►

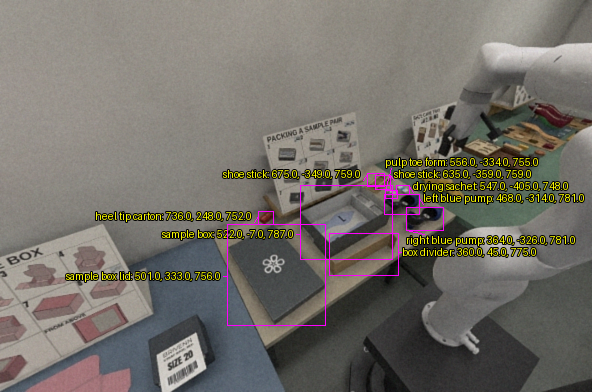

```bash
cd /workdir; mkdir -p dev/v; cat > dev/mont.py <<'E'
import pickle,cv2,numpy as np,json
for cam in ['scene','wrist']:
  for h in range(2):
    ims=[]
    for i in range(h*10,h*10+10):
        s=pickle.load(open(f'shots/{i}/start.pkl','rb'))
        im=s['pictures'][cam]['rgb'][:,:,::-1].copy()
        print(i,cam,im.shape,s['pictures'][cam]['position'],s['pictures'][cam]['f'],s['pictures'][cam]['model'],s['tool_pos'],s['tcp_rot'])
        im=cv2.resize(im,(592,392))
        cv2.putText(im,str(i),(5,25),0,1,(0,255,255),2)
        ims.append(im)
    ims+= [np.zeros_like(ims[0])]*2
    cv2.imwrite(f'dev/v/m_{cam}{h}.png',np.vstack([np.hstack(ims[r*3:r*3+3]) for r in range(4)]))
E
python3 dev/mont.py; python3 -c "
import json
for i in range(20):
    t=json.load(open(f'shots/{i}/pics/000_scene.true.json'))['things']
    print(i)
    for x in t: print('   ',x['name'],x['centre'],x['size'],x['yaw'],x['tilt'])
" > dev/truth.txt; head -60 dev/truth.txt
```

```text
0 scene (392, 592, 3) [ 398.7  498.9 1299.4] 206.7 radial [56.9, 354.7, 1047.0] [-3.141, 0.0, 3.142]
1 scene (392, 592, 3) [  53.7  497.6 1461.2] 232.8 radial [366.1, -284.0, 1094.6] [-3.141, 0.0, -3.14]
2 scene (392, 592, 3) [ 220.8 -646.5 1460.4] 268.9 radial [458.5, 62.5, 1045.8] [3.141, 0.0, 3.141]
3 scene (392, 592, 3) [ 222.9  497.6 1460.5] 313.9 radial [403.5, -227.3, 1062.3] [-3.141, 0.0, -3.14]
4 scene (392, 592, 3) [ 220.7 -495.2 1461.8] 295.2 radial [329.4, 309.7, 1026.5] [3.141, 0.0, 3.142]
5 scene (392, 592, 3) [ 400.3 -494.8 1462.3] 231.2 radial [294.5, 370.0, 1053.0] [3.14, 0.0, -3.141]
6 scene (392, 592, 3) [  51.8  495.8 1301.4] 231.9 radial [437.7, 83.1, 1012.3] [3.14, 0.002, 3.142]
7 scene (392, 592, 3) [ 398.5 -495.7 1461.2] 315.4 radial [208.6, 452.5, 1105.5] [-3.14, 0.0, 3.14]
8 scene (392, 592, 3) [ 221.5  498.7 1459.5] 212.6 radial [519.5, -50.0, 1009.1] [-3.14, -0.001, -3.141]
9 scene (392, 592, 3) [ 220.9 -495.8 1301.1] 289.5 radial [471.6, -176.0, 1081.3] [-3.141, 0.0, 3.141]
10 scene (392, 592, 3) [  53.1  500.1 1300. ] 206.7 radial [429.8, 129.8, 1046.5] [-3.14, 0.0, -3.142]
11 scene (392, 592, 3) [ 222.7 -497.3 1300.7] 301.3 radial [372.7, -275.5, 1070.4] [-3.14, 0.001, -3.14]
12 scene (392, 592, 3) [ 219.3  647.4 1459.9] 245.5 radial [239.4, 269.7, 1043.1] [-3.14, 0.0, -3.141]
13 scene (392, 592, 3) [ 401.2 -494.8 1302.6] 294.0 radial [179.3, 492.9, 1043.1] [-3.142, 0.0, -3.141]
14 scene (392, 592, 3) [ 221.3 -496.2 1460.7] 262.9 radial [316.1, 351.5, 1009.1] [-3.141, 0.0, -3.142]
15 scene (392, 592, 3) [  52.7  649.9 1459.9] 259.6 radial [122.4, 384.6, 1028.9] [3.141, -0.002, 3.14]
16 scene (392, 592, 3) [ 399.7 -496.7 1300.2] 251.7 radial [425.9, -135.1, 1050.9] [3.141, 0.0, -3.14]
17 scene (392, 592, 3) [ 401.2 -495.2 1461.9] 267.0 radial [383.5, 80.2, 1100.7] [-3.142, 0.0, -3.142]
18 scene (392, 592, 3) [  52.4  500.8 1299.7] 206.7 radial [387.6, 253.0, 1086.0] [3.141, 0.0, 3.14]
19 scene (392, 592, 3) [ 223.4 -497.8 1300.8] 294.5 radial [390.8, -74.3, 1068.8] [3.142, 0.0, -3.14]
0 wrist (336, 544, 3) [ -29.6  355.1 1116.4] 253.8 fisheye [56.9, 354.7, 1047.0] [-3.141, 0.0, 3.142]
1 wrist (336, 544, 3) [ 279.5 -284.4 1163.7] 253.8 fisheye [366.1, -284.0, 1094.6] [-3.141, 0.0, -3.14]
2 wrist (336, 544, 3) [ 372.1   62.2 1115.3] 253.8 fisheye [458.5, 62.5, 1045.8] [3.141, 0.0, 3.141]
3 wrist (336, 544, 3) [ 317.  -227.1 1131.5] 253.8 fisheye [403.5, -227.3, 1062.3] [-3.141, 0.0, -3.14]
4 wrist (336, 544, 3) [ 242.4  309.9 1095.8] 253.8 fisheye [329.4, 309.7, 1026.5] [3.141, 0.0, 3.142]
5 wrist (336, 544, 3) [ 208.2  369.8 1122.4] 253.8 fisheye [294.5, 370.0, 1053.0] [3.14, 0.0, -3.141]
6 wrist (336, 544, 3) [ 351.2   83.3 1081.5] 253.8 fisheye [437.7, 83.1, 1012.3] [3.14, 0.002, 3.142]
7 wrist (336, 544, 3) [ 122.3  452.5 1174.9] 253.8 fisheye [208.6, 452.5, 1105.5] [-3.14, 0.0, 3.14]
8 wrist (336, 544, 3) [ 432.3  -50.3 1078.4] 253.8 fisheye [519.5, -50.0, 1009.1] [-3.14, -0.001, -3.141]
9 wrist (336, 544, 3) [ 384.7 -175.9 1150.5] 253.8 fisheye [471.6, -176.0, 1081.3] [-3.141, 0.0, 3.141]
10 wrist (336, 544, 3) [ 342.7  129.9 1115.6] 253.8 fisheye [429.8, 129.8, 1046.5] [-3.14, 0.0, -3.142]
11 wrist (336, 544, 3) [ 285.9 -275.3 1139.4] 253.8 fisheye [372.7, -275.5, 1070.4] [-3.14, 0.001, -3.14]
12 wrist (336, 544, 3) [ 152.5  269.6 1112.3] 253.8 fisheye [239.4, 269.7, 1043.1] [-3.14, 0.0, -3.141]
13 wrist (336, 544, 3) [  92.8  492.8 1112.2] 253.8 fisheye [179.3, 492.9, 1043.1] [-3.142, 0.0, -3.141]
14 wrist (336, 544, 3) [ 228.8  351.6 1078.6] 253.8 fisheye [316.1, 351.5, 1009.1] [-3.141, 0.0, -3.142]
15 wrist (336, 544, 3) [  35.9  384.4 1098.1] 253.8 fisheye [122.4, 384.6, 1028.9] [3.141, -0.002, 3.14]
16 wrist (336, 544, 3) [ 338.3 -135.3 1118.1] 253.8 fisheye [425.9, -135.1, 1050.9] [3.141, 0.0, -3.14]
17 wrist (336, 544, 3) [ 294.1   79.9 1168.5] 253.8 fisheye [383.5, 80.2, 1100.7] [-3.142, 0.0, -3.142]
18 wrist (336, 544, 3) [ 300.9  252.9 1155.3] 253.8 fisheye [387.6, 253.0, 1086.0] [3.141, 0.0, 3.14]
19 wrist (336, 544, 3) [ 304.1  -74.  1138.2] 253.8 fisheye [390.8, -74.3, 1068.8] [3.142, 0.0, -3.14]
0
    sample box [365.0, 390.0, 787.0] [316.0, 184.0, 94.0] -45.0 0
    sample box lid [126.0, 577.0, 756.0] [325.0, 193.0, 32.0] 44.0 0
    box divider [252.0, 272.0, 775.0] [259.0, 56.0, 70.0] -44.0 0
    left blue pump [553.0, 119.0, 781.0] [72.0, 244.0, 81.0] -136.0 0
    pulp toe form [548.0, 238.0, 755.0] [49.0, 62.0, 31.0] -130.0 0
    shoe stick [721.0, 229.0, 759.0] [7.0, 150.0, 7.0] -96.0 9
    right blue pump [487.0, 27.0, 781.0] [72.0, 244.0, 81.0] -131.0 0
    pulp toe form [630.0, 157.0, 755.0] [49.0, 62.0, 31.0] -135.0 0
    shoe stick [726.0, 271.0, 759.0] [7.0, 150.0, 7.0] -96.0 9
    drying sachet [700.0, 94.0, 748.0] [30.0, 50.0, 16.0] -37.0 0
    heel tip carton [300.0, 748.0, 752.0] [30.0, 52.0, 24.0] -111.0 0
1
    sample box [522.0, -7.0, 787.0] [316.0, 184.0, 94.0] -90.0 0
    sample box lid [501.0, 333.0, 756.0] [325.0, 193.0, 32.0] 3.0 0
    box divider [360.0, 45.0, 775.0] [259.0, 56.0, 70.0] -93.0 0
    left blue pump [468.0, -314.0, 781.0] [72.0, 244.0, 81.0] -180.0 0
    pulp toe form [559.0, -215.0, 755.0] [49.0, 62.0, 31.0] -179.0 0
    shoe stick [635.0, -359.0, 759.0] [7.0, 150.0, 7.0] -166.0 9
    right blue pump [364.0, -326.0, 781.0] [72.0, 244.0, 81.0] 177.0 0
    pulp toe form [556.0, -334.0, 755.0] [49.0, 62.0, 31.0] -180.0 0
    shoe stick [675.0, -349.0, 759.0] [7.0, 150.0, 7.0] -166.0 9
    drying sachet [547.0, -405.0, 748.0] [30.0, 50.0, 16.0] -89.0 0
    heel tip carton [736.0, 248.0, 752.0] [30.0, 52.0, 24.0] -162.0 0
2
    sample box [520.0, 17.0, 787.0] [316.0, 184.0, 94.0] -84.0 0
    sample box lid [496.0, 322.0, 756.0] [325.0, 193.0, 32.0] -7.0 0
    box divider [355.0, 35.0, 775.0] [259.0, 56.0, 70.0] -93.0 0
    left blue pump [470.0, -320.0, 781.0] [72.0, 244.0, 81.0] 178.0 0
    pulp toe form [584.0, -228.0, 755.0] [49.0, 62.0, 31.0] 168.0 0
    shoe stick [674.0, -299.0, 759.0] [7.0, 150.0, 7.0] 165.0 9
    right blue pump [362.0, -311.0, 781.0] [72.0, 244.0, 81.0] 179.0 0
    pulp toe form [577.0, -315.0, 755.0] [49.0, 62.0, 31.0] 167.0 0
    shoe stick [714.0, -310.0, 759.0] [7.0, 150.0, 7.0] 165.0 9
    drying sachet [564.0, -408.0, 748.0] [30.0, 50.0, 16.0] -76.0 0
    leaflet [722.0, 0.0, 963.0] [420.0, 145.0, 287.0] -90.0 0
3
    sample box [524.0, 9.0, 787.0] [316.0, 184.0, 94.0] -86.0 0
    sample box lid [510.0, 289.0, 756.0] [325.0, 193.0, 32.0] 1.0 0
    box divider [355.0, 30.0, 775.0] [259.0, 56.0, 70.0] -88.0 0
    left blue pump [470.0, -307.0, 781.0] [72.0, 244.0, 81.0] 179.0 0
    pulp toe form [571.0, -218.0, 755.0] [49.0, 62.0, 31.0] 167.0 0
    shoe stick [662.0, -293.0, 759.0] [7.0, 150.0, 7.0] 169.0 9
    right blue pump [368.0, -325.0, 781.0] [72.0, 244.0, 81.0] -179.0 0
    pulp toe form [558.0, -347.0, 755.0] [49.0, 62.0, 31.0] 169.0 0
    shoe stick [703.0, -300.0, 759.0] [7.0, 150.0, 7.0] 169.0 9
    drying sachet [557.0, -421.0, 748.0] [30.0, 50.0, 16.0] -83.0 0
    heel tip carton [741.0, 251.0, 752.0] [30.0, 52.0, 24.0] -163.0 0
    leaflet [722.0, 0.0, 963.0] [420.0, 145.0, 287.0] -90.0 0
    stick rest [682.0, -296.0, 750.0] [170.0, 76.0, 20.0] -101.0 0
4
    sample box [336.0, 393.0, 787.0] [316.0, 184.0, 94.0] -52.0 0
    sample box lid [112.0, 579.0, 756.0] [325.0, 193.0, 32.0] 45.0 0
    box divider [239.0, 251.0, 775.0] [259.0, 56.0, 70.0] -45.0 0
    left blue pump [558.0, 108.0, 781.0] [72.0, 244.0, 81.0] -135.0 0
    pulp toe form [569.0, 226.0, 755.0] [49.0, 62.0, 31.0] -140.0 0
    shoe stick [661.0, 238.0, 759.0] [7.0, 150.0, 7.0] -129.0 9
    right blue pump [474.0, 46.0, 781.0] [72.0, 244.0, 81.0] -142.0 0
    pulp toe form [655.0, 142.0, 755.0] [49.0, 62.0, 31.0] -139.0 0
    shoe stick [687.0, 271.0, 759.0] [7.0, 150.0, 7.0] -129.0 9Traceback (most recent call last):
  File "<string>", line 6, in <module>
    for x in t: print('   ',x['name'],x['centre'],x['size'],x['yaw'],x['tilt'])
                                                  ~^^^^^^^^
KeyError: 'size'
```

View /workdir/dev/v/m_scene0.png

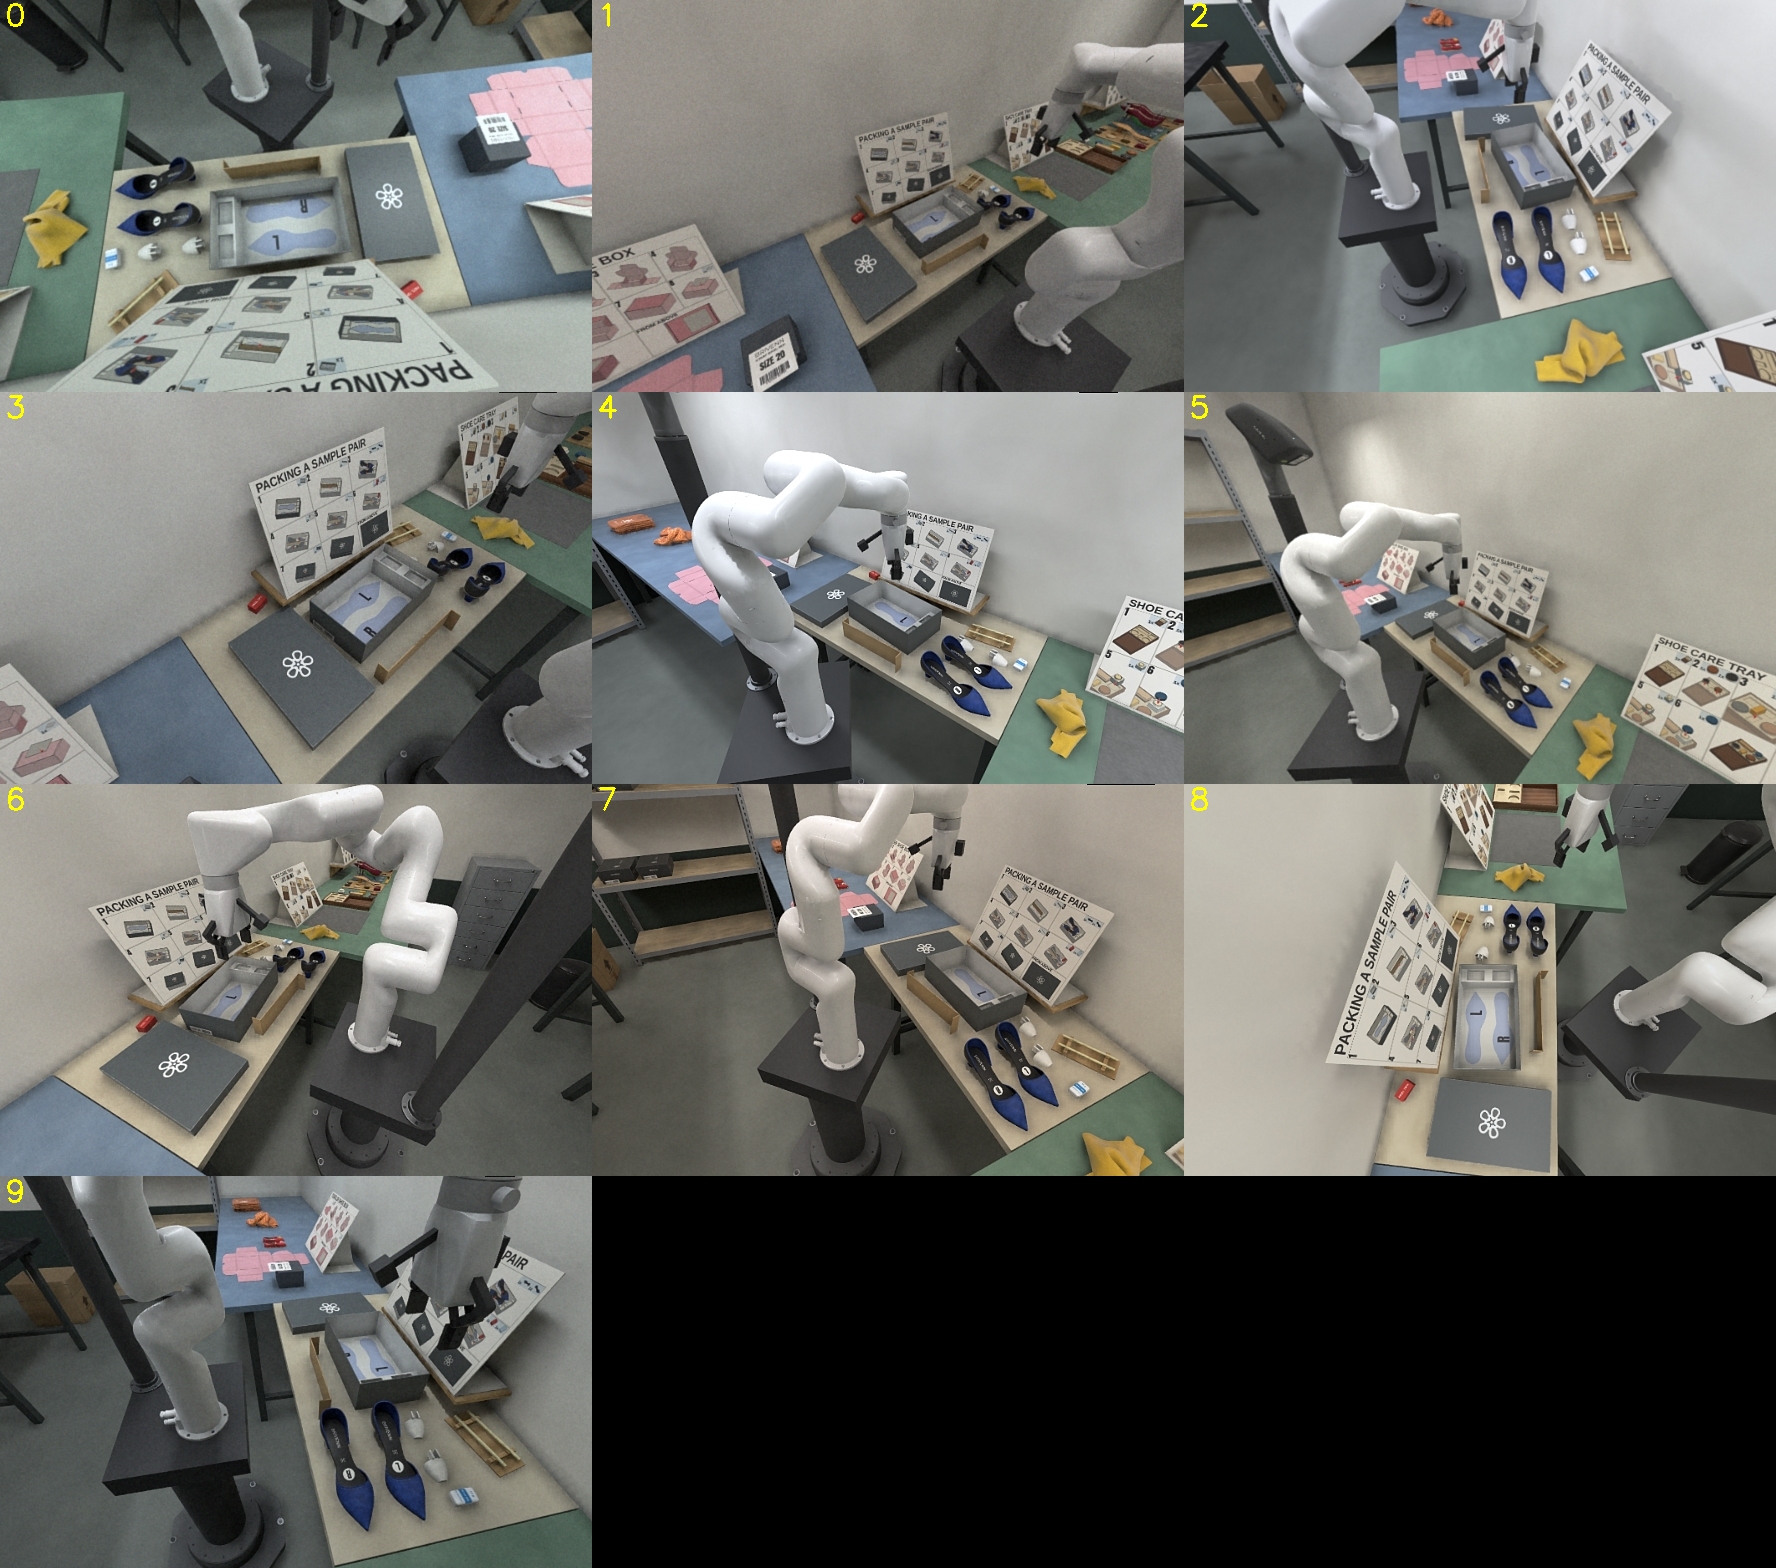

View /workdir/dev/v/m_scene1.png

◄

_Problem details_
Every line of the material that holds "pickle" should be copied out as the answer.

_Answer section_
import pickle,cv2,numpy as np,json
        s=pickle.load(open(f'shots/{i}/start.pkl','rb'))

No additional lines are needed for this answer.